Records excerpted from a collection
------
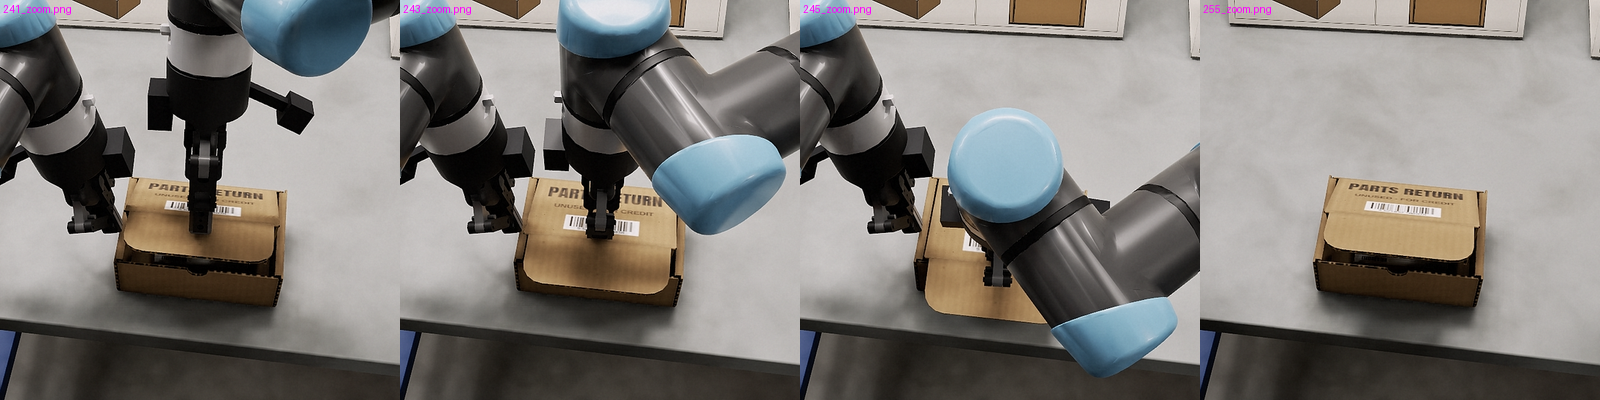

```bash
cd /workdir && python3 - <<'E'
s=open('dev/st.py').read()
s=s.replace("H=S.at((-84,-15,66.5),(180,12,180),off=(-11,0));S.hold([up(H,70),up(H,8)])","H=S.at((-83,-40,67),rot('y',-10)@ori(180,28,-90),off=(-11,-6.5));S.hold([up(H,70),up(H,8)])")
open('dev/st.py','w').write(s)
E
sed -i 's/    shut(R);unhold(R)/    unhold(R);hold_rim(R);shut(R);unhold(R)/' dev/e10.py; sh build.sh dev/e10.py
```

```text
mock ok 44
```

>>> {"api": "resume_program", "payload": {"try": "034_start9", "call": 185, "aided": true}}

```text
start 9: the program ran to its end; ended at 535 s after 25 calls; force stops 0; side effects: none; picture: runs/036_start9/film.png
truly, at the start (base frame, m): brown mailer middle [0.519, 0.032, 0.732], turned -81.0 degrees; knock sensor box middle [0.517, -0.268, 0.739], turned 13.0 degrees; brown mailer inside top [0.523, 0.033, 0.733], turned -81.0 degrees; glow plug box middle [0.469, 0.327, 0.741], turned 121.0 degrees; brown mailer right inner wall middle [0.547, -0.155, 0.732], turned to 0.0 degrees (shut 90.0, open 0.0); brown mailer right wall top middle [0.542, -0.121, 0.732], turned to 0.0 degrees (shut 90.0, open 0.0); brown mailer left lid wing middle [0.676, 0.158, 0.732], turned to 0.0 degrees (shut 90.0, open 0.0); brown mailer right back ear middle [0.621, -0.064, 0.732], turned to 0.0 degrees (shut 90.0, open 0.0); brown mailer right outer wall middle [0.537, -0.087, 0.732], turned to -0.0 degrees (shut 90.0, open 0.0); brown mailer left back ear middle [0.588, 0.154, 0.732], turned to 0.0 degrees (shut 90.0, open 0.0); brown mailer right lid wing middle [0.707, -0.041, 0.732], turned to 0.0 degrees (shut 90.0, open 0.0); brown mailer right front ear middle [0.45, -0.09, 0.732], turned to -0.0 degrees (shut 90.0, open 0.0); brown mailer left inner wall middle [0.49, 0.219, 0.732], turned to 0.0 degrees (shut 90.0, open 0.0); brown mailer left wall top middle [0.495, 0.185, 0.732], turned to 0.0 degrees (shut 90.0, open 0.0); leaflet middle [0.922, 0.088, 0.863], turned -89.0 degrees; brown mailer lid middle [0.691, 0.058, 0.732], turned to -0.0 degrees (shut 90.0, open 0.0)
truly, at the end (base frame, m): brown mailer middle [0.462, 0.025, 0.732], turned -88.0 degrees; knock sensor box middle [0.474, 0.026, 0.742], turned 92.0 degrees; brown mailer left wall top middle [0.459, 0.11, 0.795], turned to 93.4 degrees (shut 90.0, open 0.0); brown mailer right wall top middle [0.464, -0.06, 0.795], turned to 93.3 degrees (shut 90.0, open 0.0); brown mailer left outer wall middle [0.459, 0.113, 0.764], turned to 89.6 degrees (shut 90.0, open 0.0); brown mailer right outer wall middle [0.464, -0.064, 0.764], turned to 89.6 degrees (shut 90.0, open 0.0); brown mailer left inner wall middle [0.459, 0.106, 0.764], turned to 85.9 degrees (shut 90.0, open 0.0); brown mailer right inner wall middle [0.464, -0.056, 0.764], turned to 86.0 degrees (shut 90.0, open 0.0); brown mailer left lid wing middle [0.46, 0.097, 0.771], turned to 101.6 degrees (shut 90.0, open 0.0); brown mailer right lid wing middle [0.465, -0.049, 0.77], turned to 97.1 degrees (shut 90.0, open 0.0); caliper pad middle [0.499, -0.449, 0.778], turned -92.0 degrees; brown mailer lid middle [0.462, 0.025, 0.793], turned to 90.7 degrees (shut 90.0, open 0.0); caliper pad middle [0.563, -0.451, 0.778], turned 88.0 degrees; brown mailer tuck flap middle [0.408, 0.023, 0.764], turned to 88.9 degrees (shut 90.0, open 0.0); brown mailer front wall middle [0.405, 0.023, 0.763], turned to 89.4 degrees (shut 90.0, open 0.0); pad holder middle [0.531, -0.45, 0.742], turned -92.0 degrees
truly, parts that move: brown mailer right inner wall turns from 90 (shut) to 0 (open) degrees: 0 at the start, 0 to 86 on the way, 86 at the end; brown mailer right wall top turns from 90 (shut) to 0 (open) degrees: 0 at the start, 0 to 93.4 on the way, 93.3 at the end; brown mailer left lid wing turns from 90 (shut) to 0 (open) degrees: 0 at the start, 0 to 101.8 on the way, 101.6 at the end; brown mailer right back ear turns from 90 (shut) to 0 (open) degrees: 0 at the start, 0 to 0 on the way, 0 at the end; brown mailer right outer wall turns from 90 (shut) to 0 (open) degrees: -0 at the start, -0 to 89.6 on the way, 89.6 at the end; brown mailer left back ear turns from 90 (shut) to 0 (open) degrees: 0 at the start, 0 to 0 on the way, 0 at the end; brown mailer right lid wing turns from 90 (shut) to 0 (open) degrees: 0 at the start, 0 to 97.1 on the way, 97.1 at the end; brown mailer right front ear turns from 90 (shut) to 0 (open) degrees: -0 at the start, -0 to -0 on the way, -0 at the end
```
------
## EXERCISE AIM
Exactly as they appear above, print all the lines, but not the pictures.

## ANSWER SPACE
```bash
cd /workdir && python3 - <<'E'
s=open('dev/st.py').read()
s=s.replace("H=S.at((-84,-15,66.5),(180,12,180),off=(-11,0));S.hold([up(H,70),up(H,8)])","H=S.at((-83,-40,67),rot('y',-10)@ori(180,28,-90),off=(-11,-6.5));S.hold([up(H,70),up(H,8)])")
open('dev/st.py','w').write(s)
E
sed -i 's/    shut(R);unhold(R)/    unhold(R);hold_rim(R);shut(R);unhold(R)/' dev/e10.py; sh build.sh dev/e10.py
```

```text
mock ok 44
```

>>> {"api": "resume_program", "payload": {"try": "034_start9", "call": 185, "aided": true}}

```text
start 9: the program ran to its end; ended at 535 s after 25 calls; force stops 0; side effects: none; picture: runs/036_start9/film.png
truly, at the start (base frame, m): brown mailer middle [0.519, 0.032, 0.732], turned -81.0 degrees; knock sensor box middle [0.517, -0.268, 0.739], turned 13.0 degrees; brown mailer inside top [0.523, 0.033, 0.733], turned -81.0 degrees; glow plug box middle [0.469, 0.327, 0.741], turned 121.0 degrees; brown mailer right inner wall middle [0.547, -0.155, 0.732], turned to 0.0 degrees (shut 90.0, open 0.0); brown mailer right wall top middle [0.542, -0.121, 0.732], turned to 0.0 degrees (shut 90.0, open 0.0); brown mailer left lid wing middle [0.676, 0.158, 0.732], turned to 0.0 degrees (shut 90.0, open 0.0); brown mailer right back ear middle [0.621, -0.064, 0.732], turned to 0.0 degrees (shut 90.0, open 0.0); brown mailer right outer wall middle [0.537, -0.087, 0.732], turned to -0.0 degrees (shut 90.0, open 0.0); brown mailer left back ear middle [0.588, 0.154, 0.732], turned to 0.0 degrees (shut 90.0, open 0.0); brown mailer right lid wing middle [0.707, -0.041, 0.732], turned to 0.0 degrees (shut 90.0, open 0.0); brown mailer right front ear middle [0.45, -0.09, 0.732], turned to -0.0 degrees (shut 90.0, open 0.0); brown mailer left inner wall middle [0.49, 0.219, 0.732], turned to 0.0 degrees (shut 90.0, open 0.0); brown mailer left wall top middle [0.495, 0.185, 0.732], turned to 0.0 degrees (shut 90.0, open 0.0); leaflet middle [0.922, 0.088, 0.863], turned -89.0 degrees; brown mailer lid middle [0.691, 0.058, 0.732], turned to -0.0 degrees (shut 90.0, open 0.0)
truly, at the end (base frame, m): brown mailer middle [0.462, 0.025, 0.732], turned -88.0 degrees; knock sensor box middle [0.474, 0.026, 0.742], turned 92.0 degrees; brown mailer left wall top middle [0.459, 0.11, 0.795], turned to 93.4 degrees (shut 90.0, open 0.0); brown mailer right wall top middle [0.464, -0.06, 0.795], turned to 93.3 degrees (shut 90.0, open 0.0); brown mailer left outer wall middle [0.459, 0.113, 0.764], turned to 89.6 degrees (shut 90.0, open 0.0); brown mailer right outer wall middle [0.464, -0.064, 0.764], turned to 89.6 degrees (shut 90.0, open 0.0); brown mailer left inner wall middle [0.459, 0.106, 0.764], turned to 85.9 degrees (shut 90.0, open 0.0); brown mailer right inner wall middle [0.464, -0.056, 0.764], turned to 86.0 degrees (shut 90.0, open 0.0); brown mailer left lid wing middle [0.46, 0.097, 0.771], turned to 101.6 degrees (shut 90.0, open 0.0); brown mailer right lid wing middle [0.465, -0.049, 0.77], turned to 97.1 degrees (shut 90.0, open 0.0); caliper pad middle [0.499, -0.449, 0.778], turned -92.0 degrees; brown mailer lid middle [0.462, 0.025, 0.793], turned to 90.7 degrees (shut 90.0, open 0.0); caliper pad middle [0.563, -0.451, 0.778], turned 88.0 degrees; brown mailer tuck flap middle [0.408, 0.023, 0.764], turned to 88.9 degrees (shut 90.0, open 0.0); brown mailer front wall middle [0.405, 0.023, 0.763], turned to 89.4 degrees (shut 90.0, open 0.0); pad holder middle [0.531, -0.45, 0.742], turned -92.0 degrees
truly, parts that move: brown mailer right inner wall turns from 90 (shut) to 0 (open) degrees: 0 at the start, 0 to 86 on the way, 86 at the end; brown mailer right wall top turns from 90 (shut) to 0 (open) degrees: 0 at the start, 0 to 93.4 on the way, 93.3 at the end; brown mailer left lid wing turns from 90 (shut) to 0 (open) degrees: 0 at the start, 0 to 101.8 on the way, 101.6 at the end; brown mailer right back ear turns from 90 (shut) to 0 (open) degrees: 0 at the start, 0 to 0 on the way, 0 at the end; brown mailer right outer wall turns from 90 (shut) to 0 (open) degrees: -0 at the start, -0 to 89.6 on the way, 89.6 at the end; brown mailer left back ear turns from 90 (shut) to 0 (open) degrees: 0 at the start, 0 to 0 on the way, 0 at the end; brown mailer right lid wing turns from 90 (shut) to 0 (open) degrees: 0 at the start, 0 to 97.1 on the way, 97.1 at the end; brown mailer right front ear turns from 90 (shut) to 0 (open) degrees: -0 at the start, -0 to -0 on the way, -0 at the end
```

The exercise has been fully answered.